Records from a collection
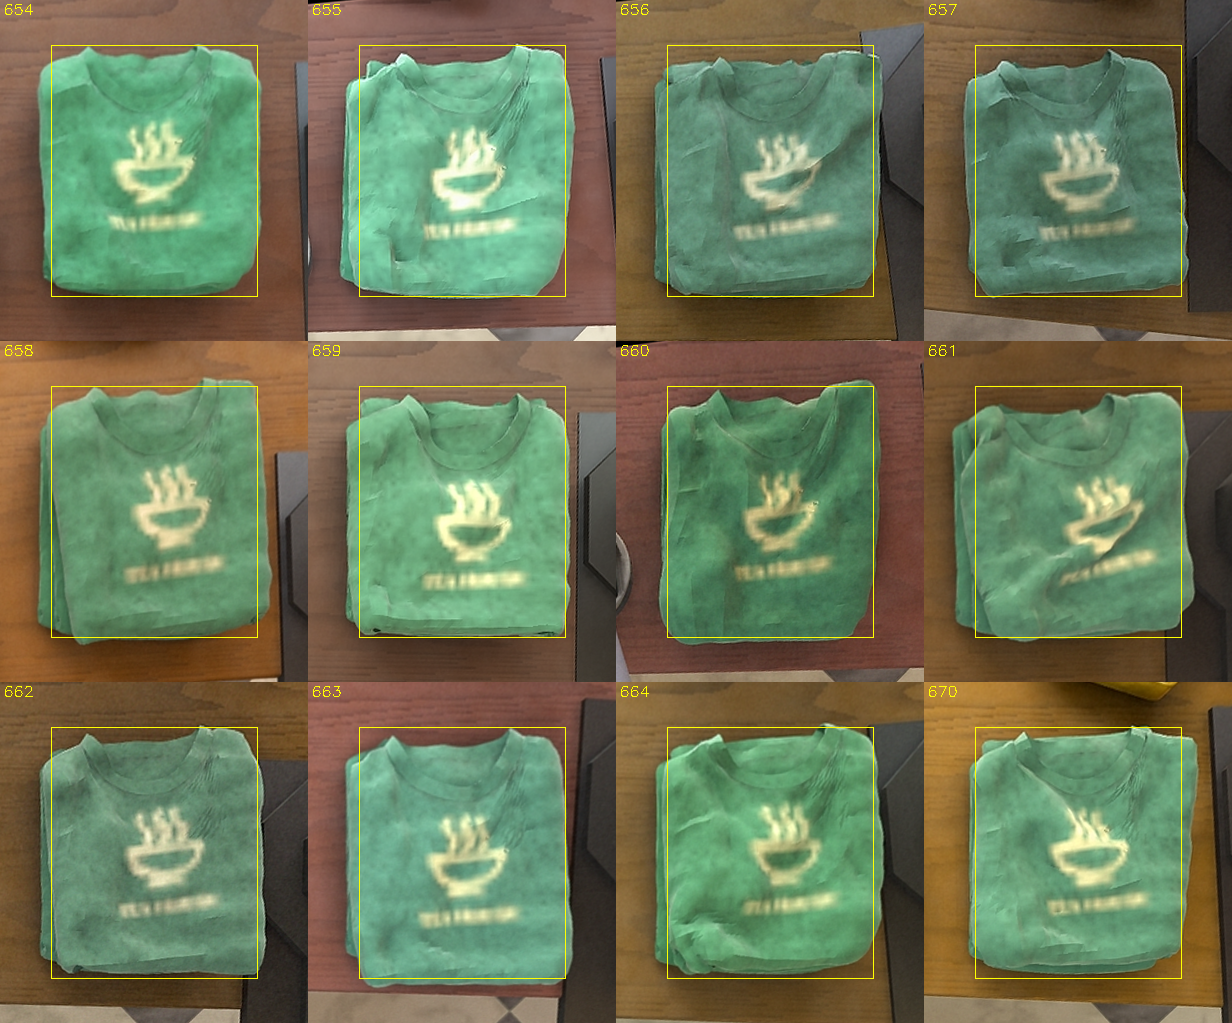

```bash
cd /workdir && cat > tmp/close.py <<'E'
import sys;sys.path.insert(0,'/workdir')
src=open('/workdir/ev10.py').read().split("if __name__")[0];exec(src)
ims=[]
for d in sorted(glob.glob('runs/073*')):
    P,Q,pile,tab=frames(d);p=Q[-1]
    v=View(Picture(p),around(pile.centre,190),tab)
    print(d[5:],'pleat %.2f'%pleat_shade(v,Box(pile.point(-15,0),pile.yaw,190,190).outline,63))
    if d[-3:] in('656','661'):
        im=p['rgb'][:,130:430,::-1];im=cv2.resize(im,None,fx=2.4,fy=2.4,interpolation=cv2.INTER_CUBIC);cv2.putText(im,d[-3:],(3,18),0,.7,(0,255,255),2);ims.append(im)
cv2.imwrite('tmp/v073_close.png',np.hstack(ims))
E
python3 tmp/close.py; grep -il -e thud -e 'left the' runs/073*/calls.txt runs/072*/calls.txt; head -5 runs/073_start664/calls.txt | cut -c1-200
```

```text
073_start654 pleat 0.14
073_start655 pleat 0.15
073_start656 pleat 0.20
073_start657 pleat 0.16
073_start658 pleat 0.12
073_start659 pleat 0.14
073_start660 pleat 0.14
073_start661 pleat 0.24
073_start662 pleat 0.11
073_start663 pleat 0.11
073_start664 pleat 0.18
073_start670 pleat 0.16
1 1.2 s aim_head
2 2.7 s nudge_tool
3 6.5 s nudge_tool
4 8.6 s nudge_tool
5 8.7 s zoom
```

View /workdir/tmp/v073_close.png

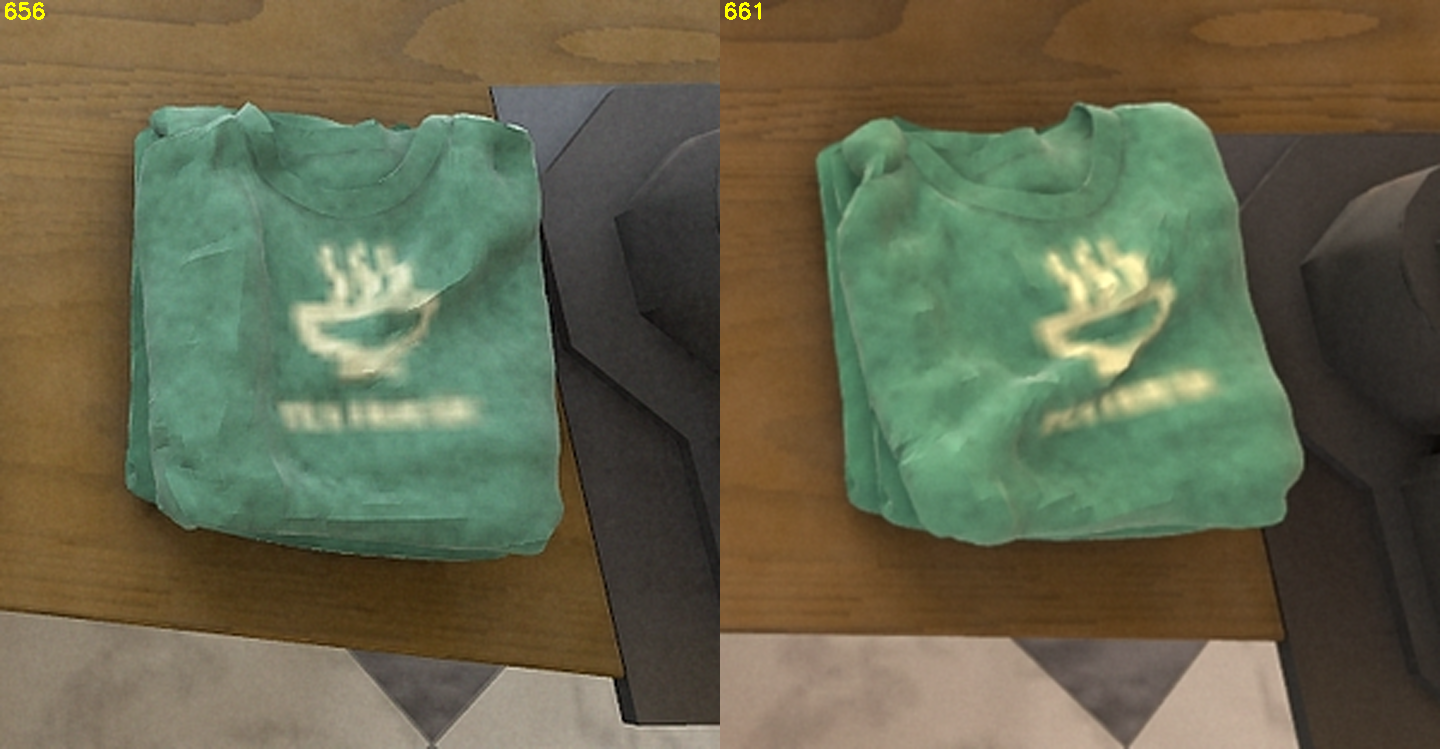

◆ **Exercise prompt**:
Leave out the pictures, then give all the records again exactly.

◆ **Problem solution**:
```bash
cd /workdir && cat > tmp/close.py <<'E'
import sys;sys.path.insert(0,'/workdir')
src=open('/workdir/ev10.py').read().split("if __name__")[0];exec(src)
ims=[]
for d in sorted(glob.glob('runs/073*')):
    P,Q,pile,tab=frames(d);p=Q[-1]
    v=View(Picture(p),around(pile.centre,190),tab)
    print(d[5:],'pleat %.2f'%pleat_shade(v,Box(pile.point(-15,0),pile.yaw,190,190).outline,63))
    if d[-3:] in('656','661'):
        im=p['rgb'][:,130:430,::-1];im=cv2.resize(im,None,fx=2.4,fy=2.4,interpolation=cv2.INTER_CUBIC);cv2.putText(im,d[-3:],(3,18),0,.7,(0,255,255),2);ims.append(im)
cv2.imwrite('tmp/v073_close.png',np.hstack(ims))
E
python3 tmp/close.py; grep -il -e thud -e 'left the' runs/073*/calls.txt runs/072*/calls.txt; head -5 runs/073_start664/calls.txt | cut -c1-200
```

```text
073_start654 pleat 0.14
073_start655 pleat 0.15
073_start656 pleat 0.20
073_start657 pleat 0.16
073_start658 pleat 0.12
073_start659 pleat 0.14
073_start660 pleat 0.14
073_start661 pleat 0.24
073_start662 pleat 0.11
073_start663 pleat 0.11
073_start664 pleat 0.18
073_start670 pleat 0.16
1 1.2 s aim_head
2 2.7 s nudge_tool
3 6.5 s nudge_tool
4 8.6 s nudge_tool
5 8.7 s zoom
```

View /workdir/tmp/v073_close.png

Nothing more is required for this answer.